The 11. sheet billet mouths of a river according to claim 1, the wall of wherein said separator (10) is along the feature of the cross section of the plane Π 2 limited by described longitudinal axis X1 and described second axis of pitch X3, then two walls that upstream extremity (10u) along described longitudinal axis X1 from described separator extends to the described separator of the downstream at the described sheet billet mouth of a river, and to be assembled and until they arrive the downstream at the described sheet billet mouth of a river until described separator (10) reaches its Breadth Maximum by first diverging to.
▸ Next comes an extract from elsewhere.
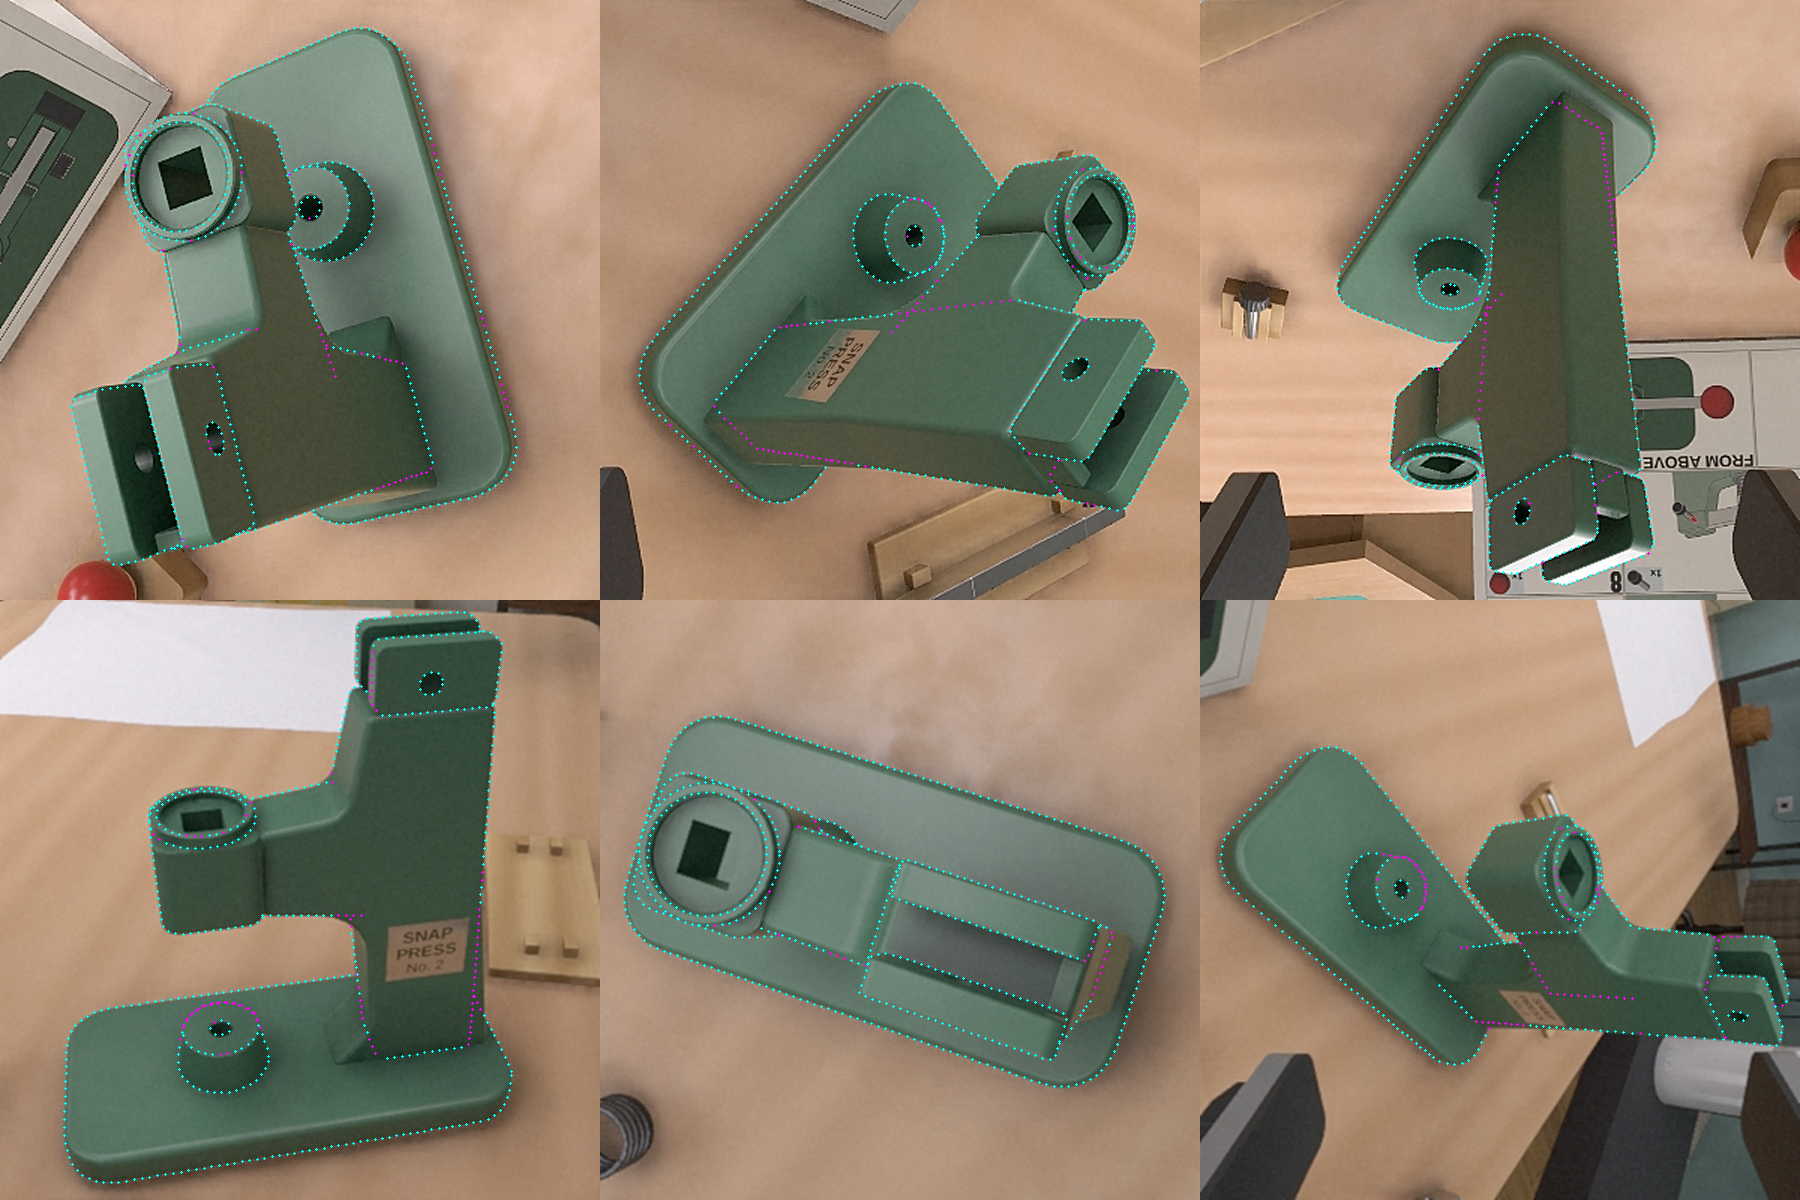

The 12. sheet billet mouths of a river according to claim 1, the height (Hd) of wherein said separator (10) is that at least twice of the height (He) of described convergence bore portion (50e) is large, Hd >=2He.

The 13. sheet billet mouths of a river according to claim 1, the height (Hf) of wherein said thin bore portion (50f) is not more than 50%, Hf/He≤0.5 with the ratio of the height (He) of described convergence bore portion (50e).

The 14. sheet billet mouths of a river according to claim 1, the height (Hf) of wherein said thin bore portion (50f) is not more than 7% with the ratio of the total height of described centre bore (50).

15. for the metal casting facility of casted thin plate base, it comprises the tundish being provided with the outlet be at least communicated with the sheet billet mouth of a river fluid according to any one of claim 1 to 14, and the outlet diffusion part at the described sheet billet mouth of a river is inserted in sheet billet mold.